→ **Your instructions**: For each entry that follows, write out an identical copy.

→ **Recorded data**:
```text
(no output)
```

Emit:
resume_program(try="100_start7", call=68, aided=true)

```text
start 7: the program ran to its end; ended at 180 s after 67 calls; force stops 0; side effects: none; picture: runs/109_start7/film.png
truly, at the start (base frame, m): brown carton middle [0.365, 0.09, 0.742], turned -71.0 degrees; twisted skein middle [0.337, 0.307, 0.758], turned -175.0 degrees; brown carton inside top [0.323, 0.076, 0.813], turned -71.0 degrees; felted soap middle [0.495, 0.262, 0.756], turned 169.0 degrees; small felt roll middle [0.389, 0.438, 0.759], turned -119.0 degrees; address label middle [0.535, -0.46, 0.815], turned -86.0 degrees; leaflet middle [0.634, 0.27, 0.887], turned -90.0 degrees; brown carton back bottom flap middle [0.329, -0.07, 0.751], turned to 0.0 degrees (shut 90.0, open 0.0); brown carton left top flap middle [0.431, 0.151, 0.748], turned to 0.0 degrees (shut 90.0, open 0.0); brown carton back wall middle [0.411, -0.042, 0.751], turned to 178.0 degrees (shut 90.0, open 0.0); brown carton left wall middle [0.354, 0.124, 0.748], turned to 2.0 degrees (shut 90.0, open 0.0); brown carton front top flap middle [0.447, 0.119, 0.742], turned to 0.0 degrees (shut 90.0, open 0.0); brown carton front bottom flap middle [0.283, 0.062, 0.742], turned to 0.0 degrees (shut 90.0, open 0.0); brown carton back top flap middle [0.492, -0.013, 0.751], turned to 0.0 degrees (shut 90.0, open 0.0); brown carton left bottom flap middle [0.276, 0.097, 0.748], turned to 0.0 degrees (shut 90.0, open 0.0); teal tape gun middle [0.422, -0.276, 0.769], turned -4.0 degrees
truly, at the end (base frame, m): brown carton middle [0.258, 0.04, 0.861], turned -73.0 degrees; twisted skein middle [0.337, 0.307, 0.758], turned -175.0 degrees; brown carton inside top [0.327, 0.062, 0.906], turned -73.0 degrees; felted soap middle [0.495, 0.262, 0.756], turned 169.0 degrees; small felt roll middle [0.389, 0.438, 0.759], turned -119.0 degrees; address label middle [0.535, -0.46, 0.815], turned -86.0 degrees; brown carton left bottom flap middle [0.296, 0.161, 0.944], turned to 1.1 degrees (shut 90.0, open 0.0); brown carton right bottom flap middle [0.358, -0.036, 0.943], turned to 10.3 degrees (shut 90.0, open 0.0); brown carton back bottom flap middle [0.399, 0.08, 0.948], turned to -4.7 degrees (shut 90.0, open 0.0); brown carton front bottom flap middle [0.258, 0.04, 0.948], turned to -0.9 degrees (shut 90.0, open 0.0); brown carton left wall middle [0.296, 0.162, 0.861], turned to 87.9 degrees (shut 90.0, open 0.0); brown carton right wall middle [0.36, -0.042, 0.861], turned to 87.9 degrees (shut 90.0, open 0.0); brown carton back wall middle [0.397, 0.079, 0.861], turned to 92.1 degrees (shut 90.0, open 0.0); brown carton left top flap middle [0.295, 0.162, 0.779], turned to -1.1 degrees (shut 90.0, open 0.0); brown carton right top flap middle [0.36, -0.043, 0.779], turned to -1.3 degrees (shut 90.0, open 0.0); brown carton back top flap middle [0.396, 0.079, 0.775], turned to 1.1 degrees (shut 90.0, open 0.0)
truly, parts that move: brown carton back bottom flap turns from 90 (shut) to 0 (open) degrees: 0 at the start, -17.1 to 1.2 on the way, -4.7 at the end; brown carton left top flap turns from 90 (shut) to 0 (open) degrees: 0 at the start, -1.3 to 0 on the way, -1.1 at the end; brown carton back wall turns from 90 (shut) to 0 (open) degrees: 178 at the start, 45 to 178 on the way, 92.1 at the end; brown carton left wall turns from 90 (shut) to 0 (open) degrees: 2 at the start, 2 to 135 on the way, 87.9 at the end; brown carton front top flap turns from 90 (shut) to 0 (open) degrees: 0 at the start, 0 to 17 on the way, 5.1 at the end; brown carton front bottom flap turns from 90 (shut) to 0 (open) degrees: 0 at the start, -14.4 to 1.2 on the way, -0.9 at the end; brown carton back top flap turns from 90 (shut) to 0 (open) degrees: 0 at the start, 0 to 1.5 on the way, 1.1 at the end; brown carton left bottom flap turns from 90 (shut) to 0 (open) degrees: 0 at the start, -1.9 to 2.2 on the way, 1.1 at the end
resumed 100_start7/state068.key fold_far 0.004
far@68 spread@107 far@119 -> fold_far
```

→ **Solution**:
```text
(no output)
```

Emit:
resume_program(try="100_start7", call=68, aided=true)

```text
start 7: the program ran to its end; ended at 180 s after 67 calls; force stops 0; side effects: none; picture: runs/109_start7/film.png
truly, at the start (base frame, m): brown carton middle [0.365, 0.09, 0.742], turned -71.0 degrees; twisted skein middle [0.337, 0.307, 0.758], turned -175.0 degrees; brown carton inside top [0.323, 0.076, 0.813], turned -71.0 degrees; felted soap middle [0.495, 0.262, 0.756], turned 169.0 degrees; small felt roll middle [0.389, 0.438, 0.759], turned -119.0 degrees; address label middle [0.535, -0.46, 0.815], turned -86.0 degrees; leaflet middle [0.634, 0.27, 0.887], turned -90.0 degrees; brown carton back bottom flap middle [0.329, -0.07, 0.751], turned to 0.0 degrees (shut 90.0, open 0.0); brown carton left top flap middle [0.431, 0.151, 0.748], turned to 0.0 degrees (shut 90.0, open 0.0); brown carton back wall middle [0.411, -0.042, 0.751], turned to 178.0 degrees (shut 90.0, open 0.0); brown carton left wall middle [0.354, 0.124, 0.748], turned to 2.0 degrees (shut 90.0, open 0.0); brown carton front top flap middle [0.447, 0.119, 0.742], turned to 0.0 degrees (shut 90.0, open 0.0); brown carton front bottom flap middle [0.283, 0.062, 0.742], turned to 0.0 degrees (shut 90.0, open 0.0); brown carton back top flap middle [0.492, -0.013, 0.751], turned to 0.0 degrees (shut 90.0, open 0.0); brown carton left bottom flap middle [0.276, 0.097, 0.748], turned to 0.0 degrees (shut 90.0, open 0.0); teal tape gun middle [0.422, -0.276, 0.769], turned -4.0 degrees
truly, at the end (base frame, m): brown carton middle [0.258, 0.04, 0.861], turned -73.0 degrees; twisted skein middle [0.337, 0.307, 0.758], turned -175.0 degrees; brown carton inside top [0.327, 0.062, 0.906], turned -73.0 degrees; felted soap middle [0.495, 0.262, 0.756], turned 169.0 degrees; small felt roll middle [0.389, 0.438, 0.759], turned -119.0 degrees; address label middle [0.535, -0.46, 0.815], turned -86.0 degrees; brown carton left bottom flap middle [0.296, 0.161, 0.944], turned to 1.1 degrees (shut 90.0, open 0.0); brown carton right bottom flap middle [0.358, -0.036, 0.943], turned to 10.3 degrees (shut 90.0, open 0.0); brown carton back bottom flap middle [0.399, 0.08, 0.948], turned to -4.7 degrees (shut 90.0, open 0.0); brown carton front bottom flap middle [0.258, 0.04, 0.948], turned to -0.9 degrees (shut 90.0, open 0.0); brown carton left wall middle [0.296, 0.162, 0.861], turned to 87.9 degrees (shut 90.0, open 0.0); brown carton right wall middle [0.36, -0.042, 0.861], turned to 87.9 degrees (shut 90.0, open 0.0); brown carton back wall middle [0.397, 0.079, 0.861], turned to 92.1 degrees (shut 90.0, open 0.0); brown carton left top flap middle [0.295, 0.162, 0.779], turned to -1.1 degrees (shut 90.0, open 0.0); brown carton right top flap middle [0.36, -0.043, 0.779], turned to -1.3 degrees (shut 90.0, open 0.0); brown carton back top flap middle [0.396, 0.079, 0.775], turned to 1.1 degrees (shut 90.0, open 0.0)
truly, parts that move: brown carton back bottom flap turns from 90 (shut) to 0 (open) degrees: 0 at the start, -17.1 to 1.2 on the way, -4.7 at the end; brown carton left top flap turns from 90 (shut) to 0 (open) degrees: 0 at the start, -1.3 to 0 on the way, -1.1 at the end; brown carton back wall turns from 90 (shut) to 0 (open) degrees: 178 at the start, 45 to 178 on the way, 92.1 at the end; brown carton left wall turns from 90 (shut) to 0 (open) degrees: 2 at the start, 2 to 135 on the way, 87.9 at the end; brown carton front top flap turns from 90 (shut) to 0 (open) degrees: 0 at the start, 0 to 17 on the way, 5.1 at the end; brown carton front bottom flap turns from 90 (shut) to 0 (open) degrees: 0 at the start, -14.4 to 1.2 on the way, -0.9 at the end; brown carton back top flap turns from 90 (shut) to 0 (open) degrees: 0 at the start, 0 to 1.5 on the way, 1.1 at the end; brown carton left bottom flap turns from 90 (shut) to 0 (open) degrees: 0 at the start, -1.9 to 2.2 on the way, 1.1 at the end
resumed 100_start7/state068.key fold_far 0.004
far@68 spread@107 far@119 -> fold_far
```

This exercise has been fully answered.